Overview

A Shared VPC lets one AWS account (the Host) own a VPC and subnets and share those subnets with other AWS accounts (the Participants). This pattern centralizes networking while keeping workload control in the participant accounts.

High-level approach

  • Create separate subnet groups for prod and non-prod inside the host VPC.
  • Participant accounts deploy workloads (EC2, RDS, EKS, etc.) which attach ENIs into those shared subnets.
  • Host account manages routing, firewalls, NAT, endpoints, DNS and logging — not application compute.

What belongs in the Host VPC account

This account is your centralized networking account. Typical items:

  • The VPC and its CIDR(s).
  • Subnets — clearly labeled and separated for prod vs non-prod (e.g. Prod-App-Subnet-A, NonProd-DB-Subnet-A).
  • Route tables, IGW, VGW/TGW attachments.
  • Network appliances: NAT gateways, centralized firewall (AWS Network Firewall or 3rd party), IDS/IPS, etc.
  • VPC endpoints (S3, DynamoDB, Systems Manager) and endpoint policies.
  • DNS (Route 53 Resolver endpoints) and centralized logging/flow-logs.

Do not run application compute in the Host account — keep it a networking services account to reduce blast radius and permission complexity.

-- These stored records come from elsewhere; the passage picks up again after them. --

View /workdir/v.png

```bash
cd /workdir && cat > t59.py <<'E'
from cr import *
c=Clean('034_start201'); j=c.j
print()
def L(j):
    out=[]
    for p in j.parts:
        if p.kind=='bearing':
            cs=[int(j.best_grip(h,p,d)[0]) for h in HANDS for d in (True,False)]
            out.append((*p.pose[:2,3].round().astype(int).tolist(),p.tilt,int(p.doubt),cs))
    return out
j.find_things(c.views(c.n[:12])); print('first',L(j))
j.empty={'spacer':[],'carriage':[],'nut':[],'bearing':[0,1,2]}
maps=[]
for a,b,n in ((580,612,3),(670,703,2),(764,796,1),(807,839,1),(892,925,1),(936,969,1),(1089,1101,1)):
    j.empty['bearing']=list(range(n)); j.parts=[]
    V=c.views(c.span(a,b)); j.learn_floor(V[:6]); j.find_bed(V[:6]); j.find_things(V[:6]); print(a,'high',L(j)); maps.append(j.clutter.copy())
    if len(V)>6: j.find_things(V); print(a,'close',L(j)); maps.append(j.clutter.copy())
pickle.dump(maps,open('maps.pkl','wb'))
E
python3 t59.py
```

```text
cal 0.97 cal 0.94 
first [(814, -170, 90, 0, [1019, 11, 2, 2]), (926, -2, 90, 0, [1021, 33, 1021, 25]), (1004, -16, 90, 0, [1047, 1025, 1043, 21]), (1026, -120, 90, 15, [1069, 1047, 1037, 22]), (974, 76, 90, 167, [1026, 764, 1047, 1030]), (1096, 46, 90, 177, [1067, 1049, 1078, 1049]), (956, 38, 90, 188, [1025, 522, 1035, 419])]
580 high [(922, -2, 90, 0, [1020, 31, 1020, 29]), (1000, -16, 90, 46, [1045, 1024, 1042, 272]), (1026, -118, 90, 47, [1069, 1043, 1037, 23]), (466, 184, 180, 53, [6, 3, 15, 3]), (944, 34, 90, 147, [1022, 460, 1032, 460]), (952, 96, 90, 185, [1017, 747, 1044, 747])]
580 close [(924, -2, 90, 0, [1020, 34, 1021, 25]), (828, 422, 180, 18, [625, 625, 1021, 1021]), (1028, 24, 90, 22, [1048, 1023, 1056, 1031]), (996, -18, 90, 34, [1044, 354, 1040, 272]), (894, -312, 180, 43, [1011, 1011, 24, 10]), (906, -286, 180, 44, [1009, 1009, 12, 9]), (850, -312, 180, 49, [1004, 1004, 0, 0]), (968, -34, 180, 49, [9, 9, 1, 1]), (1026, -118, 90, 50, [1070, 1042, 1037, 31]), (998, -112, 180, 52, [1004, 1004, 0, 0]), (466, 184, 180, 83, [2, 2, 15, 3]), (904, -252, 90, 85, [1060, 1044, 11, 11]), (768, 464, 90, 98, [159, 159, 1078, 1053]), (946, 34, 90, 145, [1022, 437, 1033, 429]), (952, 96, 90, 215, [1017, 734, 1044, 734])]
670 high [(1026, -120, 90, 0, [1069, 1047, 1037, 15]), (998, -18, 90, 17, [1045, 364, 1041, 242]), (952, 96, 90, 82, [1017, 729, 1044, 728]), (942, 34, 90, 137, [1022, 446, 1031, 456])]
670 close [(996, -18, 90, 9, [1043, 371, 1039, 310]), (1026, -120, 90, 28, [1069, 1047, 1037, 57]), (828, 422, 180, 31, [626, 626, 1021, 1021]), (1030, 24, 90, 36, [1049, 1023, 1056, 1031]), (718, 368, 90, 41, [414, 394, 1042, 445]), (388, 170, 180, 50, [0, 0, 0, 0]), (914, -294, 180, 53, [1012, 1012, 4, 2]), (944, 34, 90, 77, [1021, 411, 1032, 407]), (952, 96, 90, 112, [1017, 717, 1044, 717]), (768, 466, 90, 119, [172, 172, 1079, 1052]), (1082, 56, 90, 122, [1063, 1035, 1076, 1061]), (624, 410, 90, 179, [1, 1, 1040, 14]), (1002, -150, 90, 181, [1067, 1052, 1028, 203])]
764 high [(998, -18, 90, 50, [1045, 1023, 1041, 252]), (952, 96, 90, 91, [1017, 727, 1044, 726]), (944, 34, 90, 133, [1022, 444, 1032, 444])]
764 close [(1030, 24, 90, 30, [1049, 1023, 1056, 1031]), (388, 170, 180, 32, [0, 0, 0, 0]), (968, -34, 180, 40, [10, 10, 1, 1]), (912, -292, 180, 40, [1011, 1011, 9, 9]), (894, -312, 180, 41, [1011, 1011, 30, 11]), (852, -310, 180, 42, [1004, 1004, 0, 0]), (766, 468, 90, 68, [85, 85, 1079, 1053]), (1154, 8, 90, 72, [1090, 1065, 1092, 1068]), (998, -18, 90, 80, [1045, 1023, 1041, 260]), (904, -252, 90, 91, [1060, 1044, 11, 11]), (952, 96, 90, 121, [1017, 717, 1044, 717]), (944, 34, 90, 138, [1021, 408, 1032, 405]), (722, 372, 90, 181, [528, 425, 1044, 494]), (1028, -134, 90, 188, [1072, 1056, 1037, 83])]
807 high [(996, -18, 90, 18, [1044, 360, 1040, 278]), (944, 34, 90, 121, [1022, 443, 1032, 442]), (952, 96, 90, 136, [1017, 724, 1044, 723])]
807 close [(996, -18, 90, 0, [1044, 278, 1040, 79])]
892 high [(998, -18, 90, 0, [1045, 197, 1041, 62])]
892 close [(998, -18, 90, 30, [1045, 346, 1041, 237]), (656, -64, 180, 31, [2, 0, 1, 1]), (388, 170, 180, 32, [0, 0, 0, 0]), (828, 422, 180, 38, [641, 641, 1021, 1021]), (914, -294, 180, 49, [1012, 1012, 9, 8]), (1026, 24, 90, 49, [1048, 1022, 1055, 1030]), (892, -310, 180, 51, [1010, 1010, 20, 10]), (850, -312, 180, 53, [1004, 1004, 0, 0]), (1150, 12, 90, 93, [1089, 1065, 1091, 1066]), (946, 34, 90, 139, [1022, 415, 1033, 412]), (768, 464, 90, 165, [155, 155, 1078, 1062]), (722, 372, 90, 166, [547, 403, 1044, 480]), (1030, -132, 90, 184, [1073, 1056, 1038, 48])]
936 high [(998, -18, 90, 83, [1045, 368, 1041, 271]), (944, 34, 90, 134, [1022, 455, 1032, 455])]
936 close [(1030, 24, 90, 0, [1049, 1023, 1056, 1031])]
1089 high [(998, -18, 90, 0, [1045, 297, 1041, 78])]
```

What belongs in the Participant accounts

Participant accounts own the workloads and most of the application-level controls:

  • Compute: EC2, ECS tasks, EKS worker nodes & pods (that create ENIs), Lambda functions (if VPC-enabled), etc.
  • Managed database resources such as RDS / Aurora (service ENIs attach to shared subnets).
  • Security groups — participants create and manage their own SGs.
  • Deployment pipelines, application IAM roles, monitoring/alerting agents.

Participants cannot modify VPC-level objects (subnets, route tables, IGW/TGW) — this restriction provides network control and safety.

Segmenting Production vs Non-Production

Key controls to host both environments safely in one shared VPC:

  • Subnet separation: distinct subnets for Prod and Non-Prod, ideally across multiple AZs.
  • Routing: Prod subnets route to prod-specific firewalls / TGW attachments; non-prod routes to non-prod appliances.
  • Network-level filtering: security groups, NACLs, and firewall policies that strictly control cross-environment traffic.
  • Org policy & IAM: use AWS Organizations SCPs, IAM role boundaries and least privilege to prevent privilege escalation between envs.
  • Separate logging & monitoring: keep prod logs and metrics isolated or labeled and access-controlled.

Example subnet layout (recommended)

Subnet Purpose Shared To
Prod-App-Subnet-A/B/C Production application tier (multi-AZ) Production participant accounts
Prod-DB-Subnet-A/B Production databases (private) Production participant accounts
NonProd-App-Subnet-A/B/C Dev/Test application tier Dev/Test participant accounts
NonProd-DB-Subnet-A/B Non-prod databases Dev/Test participant accounts
Shared-Services-Subnet Centralized services: logging, bastion, SSM endpoints Shared-services account + selected participants

Routing & NAT recommendations

  • Use separate NAT Gateways for prod and non-prod to avoid accidental traffic mixing and to charge-back costs accurately.
  • Route prod traffic through prod firewall or dedicated TGW attachment.
  • Consider Transit Gateway + route tables to control cross-account connectivity at scale.

Governance & security controls

  • Enforce AWS Organizations SCPs to block participant accounts from creating or modifying VPC infrastructure.
  • Use IAM and resource-based policies to restrict who can share/attach subnets.
  • Apply strict endpoint policies for VPC endpoints (S3, Secrets Manager, etc.) to control access by environment.
  • Use separate monitoring/alerting channels and RBAC for prod vs non-prod.

When NOT to share a VPC

Consider separate VPCs if any of the following are true:

  • You require absolute network separation for compliance (PCI-DSS, FedRAMP, HIPAA) with independent audit trails.
  • The environments have fundamentally different routing/firewall/peering needs that are hard to satisfy with one VPC.
  • You lack governance to centrally control network configuration and access.